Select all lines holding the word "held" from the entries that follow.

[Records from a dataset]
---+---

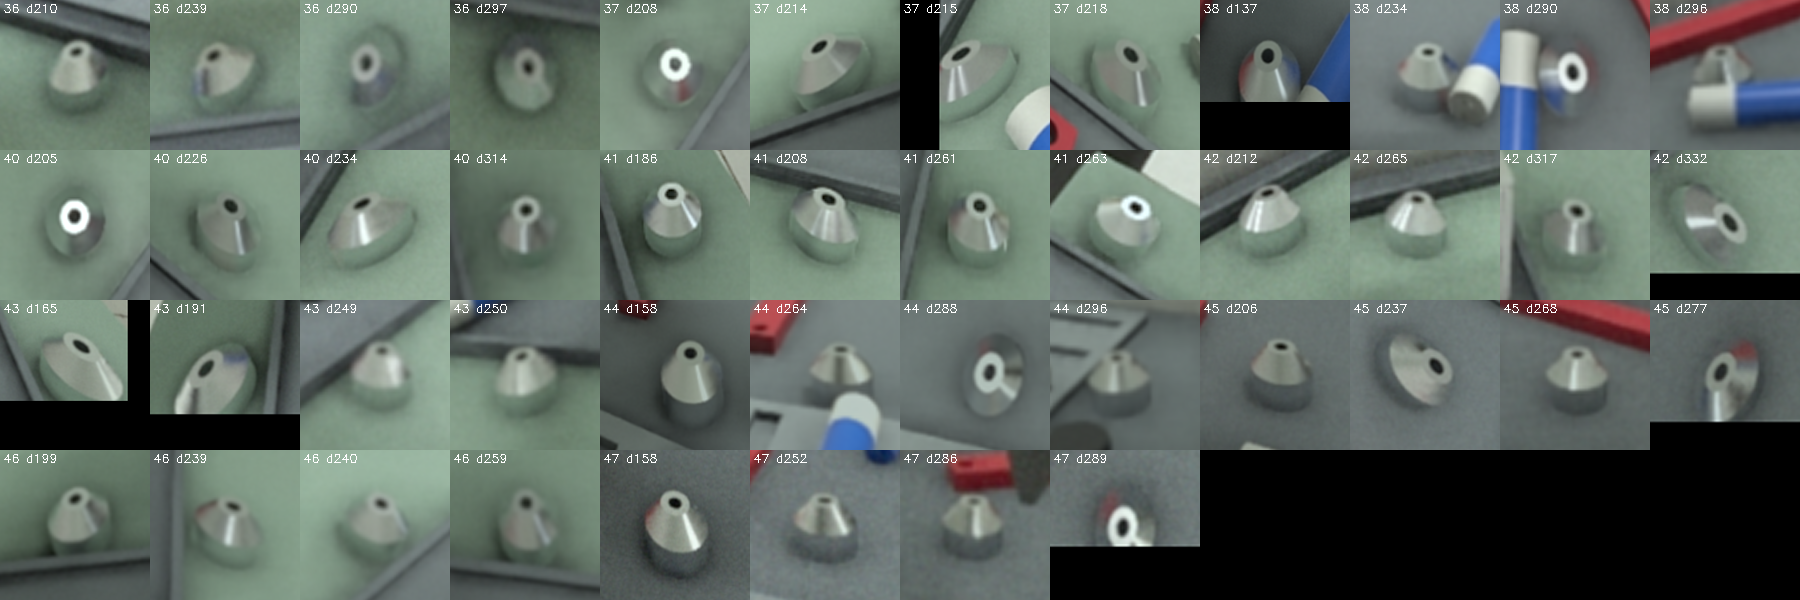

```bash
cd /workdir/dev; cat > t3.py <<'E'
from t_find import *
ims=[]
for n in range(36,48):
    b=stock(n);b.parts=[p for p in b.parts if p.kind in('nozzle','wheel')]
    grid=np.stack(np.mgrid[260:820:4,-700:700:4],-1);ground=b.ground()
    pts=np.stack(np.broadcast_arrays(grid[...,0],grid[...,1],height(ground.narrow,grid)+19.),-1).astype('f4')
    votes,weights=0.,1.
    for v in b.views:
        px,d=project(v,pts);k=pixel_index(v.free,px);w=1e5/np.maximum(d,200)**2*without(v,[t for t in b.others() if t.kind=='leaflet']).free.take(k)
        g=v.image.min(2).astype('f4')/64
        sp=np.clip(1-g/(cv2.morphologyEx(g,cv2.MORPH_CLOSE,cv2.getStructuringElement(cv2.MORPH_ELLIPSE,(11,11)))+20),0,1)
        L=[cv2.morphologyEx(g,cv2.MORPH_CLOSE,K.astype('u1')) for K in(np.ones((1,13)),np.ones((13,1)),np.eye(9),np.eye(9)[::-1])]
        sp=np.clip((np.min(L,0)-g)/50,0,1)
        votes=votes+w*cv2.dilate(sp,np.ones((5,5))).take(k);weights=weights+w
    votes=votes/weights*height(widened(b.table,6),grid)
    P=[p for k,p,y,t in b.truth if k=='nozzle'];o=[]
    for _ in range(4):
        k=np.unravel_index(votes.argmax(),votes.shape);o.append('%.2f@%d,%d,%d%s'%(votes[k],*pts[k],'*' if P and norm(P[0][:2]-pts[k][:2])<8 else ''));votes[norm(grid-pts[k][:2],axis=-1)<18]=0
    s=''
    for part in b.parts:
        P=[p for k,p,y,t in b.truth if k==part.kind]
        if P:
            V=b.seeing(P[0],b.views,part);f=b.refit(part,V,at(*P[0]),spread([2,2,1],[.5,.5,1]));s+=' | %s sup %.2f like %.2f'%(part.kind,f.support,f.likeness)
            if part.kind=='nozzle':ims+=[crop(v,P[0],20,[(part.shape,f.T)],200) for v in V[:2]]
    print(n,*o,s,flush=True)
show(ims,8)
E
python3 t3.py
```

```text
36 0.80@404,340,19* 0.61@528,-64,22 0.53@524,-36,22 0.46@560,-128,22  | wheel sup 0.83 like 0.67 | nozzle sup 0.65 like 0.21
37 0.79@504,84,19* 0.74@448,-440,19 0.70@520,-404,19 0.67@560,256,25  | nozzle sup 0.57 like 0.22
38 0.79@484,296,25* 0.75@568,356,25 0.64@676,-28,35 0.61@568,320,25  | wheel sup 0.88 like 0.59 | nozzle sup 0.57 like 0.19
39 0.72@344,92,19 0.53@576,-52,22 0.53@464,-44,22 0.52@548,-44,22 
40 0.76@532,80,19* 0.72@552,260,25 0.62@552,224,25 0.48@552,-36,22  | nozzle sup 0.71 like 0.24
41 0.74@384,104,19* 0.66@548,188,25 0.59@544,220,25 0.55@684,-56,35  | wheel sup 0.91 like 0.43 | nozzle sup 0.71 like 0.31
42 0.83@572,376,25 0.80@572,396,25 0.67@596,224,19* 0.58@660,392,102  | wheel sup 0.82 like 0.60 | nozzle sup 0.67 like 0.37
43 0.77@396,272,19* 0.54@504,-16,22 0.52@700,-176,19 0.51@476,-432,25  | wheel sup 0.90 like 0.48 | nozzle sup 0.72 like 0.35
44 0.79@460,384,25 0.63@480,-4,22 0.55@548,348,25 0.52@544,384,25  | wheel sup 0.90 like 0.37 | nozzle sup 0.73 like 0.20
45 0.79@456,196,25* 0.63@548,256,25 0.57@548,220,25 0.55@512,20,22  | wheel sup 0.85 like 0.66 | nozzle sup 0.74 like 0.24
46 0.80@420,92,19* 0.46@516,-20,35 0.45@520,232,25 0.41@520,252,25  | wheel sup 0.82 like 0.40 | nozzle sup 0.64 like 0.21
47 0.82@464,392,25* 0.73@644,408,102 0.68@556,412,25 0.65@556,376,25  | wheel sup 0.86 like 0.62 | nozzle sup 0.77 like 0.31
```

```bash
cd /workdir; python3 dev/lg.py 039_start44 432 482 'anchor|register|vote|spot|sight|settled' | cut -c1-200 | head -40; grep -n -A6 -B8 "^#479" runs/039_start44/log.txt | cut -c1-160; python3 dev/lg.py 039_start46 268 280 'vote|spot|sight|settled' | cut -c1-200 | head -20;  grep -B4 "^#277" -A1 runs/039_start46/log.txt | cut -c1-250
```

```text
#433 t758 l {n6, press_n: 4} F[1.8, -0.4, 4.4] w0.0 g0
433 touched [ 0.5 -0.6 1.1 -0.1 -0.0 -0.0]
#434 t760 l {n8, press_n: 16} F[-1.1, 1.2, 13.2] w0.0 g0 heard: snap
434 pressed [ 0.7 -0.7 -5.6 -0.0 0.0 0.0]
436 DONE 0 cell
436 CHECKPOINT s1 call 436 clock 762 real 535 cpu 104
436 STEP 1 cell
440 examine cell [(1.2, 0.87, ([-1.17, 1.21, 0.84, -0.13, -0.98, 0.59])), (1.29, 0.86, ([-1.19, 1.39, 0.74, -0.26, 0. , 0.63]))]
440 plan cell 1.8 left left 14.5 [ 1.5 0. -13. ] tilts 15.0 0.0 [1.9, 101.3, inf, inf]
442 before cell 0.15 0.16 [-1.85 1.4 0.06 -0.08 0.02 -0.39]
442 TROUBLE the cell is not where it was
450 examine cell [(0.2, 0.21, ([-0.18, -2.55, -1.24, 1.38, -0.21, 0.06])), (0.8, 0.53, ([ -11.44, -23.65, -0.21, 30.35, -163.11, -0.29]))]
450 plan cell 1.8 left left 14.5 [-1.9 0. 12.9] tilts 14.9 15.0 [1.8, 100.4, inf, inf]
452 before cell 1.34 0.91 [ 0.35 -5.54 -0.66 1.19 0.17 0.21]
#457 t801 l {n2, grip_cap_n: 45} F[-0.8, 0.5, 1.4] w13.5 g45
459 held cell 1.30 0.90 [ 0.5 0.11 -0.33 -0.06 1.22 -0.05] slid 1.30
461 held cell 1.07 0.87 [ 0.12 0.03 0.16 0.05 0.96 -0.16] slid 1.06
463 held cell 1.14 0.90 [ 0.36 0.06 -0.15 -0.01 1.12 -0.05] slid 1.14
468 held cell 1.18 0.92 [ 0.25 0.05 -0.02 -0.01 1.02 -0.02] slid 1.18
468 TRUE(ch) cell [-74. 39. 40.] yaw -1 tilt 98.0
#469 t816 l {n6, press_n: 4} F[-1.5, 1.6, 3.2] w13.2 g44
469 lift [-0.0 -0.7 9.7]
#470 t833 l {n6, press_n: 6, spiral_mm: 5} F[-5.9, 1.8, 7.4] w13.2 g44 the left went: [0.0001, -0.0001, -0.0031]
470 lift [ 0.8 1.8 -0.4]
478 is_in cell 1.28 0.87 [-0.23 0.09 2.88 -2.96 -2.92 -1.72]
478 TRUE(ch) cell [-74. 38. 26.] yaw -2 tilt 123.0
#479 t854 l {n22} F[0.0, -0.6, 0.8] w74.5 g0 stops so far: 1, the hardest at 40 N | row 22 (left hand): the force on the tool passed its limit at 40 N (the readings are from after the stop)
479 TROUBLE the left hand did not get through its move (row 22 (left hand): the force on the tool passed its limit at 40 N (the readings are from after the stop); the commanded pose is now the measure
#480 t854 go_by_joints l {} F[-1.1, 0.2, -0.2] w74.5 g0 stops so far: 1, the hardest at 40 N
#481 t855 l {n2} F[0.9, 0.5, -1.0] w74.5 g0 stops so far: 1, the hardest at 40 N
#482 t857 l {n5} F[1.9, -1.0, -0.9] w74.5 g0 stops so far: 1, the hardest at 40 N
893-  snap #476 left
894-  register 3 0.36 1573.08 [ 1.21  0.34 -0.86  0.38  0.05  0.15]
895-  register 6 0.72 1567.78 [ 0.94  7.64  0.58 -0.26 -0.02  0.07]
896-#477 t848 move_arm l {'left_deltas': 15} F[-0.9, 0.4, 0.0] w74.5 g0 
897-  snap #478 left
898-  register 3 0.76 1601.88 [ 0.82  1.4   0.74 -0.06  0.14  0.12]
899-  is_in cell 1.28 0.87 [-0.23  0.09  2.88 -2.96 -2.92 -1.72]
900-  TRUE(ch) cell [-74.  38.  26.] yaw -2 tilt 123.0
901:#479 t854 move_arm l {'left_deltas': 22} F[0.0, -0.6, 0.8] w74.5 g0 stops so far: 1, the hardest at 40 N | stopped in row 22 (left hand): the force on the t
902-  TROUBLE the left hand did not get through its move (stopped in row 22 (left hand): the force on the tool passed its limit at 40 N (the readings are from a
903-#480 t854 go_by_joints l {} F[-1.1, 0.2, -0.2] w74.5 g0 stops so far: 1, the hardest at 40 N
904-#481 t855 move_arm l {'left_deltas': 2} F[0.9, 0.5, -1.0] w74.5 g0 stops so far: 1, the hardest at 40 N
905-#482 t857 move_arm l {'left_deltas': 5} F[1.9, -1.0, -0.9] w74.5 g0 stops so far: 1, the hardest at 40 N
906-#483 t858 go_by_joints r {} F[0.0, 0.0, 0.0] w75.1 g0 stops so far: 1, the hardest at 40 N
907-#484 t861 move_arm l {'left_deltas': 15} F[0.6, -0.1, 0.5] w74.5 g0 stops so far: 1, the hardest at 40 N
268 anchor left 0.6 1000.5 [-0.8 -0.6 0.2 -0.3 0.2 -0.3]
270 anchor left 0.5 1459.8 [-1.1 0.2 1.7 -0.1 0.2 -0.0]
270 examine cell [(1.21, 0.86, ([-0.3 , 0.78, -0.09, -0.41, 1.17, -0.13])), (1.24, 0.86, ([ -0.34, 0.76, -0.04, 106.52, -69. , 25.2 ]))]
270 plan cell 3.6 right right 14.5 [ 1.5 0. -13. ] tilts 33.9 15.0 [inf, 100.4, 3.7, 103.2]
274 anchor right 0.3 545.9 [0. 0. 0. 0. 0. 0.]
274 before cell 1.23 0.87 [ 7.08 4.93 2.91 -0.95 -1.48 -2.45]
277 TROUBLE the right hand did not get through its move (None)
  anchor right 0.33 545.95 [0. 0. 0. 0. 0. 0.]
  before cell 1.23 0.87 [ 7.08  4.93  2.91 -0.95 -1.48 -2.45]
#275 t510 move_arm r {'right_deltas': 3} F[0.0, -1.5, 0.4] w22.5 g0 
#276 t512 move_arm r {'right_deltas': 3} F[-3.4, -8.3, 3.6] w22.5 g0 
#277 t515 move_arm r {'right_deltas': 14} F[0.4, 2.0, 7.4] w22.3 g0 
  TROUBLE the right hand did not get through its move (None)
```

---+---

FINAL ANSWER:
459 held cell 1.30 0.90 [ 0.5 0.11 -0.33 -0.06 1.22 -0.05] slid 1.30
461 held cell 1.07 0.87 [ 0.12 0.03 0.16 0.05 0.96 -0.16] slid 1.06
463 held cell 1.14 0.90 [ 0.36 0.06 -0.15 -0.01 1.12 -0.05] slid 1.14
468 held cell 1.18 0.92 [ 0.25 0.05 -0.02 -0.01 1.02 -0.02] slid 1.18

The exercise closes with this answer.